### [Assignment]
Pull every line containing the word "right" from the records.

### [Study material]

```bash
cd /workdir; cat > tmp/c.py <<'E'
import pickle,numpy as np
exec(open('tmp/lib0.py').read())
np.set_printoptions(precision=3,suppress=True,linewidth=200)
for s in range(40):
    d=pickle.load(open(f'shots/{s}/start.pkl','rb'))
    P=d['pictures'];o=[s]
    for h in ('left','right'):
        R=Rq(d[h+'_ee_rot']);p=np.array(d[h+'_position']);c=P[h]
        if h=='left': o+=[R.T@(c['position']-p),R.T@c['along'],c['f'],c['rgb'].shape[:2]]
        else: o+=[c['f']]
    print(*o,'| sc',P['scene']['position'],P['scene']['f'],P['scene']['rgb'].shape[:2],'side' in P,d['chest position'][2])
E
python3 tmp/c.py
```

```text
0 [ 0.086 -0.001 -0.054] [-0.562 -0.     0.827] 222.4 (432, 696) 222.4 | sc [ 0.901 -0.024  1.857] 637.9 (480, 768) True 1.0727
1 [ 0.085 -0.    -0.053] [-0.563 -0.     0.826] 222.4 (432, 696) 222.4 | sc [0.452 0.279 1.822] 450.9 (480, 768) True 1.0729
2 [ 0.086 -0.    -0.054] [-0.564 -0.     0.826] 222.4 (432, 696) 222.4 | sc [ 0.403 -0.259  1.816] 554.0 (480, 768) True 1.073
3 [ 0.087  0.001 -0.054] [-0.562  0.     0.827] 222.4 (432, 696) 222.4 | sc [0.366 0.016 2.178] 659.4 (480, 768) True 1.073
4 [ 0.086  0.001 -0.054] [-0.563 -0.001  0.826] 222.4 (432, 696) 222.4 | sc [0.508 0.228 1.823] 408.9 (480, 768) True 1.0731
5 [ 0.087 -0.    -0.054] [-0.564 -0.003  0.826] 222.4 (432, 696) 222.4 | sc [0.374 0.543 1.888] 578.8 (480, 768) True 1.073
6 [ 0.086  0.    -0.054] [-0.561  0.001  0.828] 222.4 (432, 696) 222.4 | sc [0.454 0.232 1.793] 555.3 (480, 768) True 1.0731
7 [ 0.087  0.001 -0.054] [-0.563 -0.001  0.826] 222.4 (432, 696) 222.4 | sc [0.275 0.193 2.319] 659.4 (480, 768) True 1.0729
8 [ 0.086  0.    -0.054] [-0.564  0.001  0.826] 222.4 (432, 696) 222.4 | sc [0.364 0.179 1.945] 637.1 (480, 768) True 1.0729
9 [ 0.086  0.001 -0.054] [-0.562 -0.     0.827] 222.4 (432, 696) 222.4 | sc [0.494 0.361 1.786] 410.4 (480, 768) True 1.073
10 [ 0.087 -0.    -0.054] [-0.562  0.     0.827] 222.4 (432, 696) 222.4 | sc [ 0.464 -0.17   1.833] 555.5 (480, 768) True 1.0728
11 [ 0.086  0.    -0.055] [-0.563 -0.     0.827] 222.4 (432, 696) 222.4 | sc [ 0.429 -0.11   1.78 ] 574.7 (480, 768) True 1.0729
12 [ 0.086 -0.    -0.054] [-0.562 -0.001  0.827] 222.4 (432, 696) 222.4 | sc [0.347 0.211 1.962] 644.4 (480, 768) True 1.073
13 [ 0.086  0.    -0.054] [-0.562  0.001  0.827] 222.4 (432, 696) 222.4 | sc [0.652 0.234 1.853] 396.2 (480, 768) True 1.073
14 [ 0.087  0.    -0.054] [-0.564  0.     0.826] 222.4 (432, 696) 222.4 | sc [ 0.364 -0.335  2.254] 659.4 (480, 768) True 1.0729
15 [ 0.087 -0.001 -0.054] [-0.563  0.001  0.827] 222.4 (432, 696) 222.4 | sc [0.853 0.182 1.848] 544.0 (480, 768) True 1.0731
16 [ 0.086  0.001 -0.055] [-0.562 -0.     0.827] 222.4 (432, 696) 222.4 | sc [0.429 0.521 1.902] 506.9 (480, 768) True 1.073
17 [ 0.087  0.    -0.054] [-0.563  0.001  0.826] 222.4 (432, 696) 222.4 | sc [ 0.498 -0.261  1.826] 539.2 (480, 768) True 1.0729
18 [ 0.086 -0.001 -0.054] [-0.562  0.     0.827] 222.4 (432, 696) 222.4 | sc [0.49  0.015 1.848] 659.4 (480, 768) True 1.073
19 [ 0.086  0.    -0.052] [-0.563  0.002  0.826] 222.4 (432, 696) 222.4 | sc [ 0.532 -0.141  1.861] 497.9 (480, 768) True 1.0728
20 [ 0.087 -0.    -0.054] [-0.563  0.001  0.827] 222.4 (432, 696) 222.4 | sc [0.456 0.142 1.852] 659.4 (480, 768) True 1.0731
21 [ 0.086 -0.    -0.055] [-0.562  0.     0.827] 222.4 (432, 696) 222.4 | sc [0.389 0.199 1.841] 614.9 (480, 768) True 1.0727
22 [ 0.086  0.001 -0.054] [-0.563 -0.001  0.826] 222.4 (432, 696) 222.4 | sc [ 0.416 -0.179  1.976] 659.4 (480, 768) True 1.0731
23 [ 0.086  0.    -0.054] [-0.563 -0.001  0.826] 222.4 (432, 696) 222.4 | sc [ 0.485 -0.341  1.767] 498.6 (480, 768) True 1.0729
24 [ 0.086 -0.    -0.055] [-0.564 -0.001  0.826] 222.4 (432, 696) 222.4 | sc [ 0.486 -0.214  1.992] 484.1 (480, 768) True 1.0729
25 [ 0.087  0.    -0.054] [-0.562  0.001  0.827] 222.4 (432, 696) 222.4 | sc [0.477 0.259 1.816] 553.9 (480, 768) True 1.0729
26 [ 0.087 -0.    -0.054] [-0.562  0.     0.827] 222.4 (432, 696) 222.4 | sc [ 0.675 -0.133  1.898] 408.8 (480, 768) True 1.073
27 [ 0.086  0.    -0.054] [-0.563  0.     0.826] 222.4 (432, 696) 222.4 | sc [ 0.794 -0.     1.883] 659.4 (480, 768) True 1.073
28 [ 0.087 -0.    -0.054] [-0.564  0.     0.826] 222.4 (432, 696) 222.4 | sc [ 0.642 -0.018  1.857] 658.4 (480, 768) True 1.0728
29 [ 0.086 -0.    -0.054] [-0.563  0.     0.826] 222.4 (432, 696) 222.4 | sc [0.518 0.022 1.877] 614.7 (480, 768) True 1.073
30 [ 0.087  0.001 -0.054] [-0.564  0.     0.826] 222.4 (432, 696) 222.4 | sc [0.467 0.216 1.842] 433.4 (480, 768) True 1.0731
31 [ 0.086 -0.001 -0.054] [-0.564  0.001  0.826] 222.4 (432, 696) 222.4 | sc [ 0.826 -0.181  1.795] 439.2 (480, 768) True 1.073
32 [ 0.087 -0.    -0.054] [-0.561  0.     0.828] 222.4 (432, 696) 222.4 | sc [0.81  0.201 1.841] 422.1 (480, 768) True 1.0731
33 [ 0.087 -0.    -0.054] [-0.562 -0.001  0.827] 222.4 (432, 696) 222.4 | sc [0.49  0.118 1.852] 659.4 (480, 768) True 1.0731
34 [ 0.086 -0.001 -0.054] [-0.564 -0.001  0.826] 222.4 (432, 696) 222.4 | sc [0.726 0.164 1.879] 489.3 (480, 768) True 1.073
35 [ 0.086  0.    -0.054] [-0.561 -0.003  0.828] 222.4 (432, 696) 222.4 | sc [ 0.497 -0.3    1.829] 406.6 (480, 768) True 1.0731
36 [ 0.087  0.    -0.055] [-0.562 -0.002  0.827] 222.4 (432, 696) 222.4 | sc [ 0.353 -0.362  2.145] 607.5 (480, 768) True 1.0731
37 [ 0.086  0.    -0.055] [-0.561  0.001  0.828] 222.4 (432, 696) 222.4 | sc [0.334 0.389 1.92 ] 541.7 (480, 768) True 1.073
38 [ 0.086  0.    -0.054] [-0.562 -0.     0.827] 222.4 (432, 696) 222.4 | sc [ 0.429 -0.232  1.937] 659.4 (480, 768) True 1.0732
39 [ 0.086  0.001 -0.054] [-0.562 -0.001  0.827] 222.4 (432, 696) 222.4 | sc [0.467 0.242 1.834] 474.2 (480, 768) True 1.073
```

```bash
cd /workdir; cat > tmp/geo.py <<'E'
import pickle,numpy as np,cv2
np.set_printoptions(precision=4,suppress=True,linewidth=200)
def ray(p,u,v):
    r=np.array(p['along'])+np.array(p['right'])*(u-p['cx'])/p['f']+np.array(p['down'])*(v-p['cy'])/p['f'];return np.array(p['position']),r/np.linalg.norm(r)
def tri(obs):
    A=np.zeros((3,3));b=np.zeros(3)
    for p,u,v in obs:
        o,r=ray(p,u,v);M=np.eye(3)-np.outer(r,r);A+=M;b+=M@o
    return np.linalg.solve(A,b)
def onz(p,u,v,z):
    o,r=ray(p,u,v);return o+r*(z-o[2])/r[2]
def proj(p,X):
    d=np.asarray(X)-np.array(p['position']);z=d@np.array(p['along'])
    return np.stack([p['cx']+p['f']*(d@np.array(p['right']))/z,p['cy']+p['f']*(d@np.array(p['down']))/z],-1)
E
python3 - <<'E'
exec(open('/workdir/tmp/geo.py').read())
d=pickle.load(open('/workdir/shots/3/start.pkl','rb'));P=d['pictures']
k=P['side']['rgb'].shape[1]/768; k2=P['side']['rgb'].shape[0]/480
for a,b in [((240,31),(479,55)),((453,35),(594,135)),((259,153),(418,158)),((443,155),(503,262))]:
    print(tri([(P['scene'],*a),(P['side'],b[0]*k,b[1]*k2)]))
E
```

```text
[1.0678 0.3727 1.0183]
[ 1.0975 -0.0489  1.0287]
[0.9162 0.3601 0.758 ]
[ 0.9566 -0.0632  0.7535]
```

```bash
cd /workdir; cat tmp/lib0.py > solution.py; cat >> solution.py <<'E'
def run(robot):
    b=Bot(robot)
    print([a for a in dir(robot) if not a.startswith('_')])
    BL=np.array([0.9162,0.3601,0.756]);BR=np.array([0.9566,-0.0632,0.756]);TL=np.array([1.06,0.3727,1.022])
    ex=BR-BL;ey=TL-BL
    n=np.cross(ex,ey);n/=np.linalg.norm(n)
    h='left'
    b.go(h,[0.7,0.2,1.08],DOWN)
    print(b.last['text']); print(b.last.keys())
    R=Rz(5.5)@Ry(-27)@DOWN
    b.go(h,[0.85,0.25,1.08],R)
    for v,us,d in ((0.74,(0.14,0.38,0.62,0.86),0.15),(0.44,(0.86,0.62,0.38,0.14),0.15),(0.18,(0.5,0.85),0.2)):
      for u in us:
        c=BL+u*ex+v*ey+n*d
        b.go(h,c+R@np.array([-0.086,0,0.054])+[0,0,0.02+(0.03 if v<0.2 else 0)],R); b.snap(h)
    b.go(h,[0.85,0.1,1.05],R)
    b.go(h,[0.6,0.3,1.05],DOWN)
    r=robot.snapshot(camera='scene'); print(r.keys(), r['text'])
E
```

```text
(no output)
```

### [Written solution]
    for h in ('left','right'):
    r=np.array(p['along'])+np.array(p['right'])*(u-p['cx'])/p['f']+np.array(p['down'])*(v-p['cy'])/p['f'];return np.array(p['position']),r/np.linalg.norm(r)
    return np.stack([p['cx']+p['f']*(d@np.array(p['right']))/z,p['cy']+p['f']*(d@np.array(p['down']))/z],-1)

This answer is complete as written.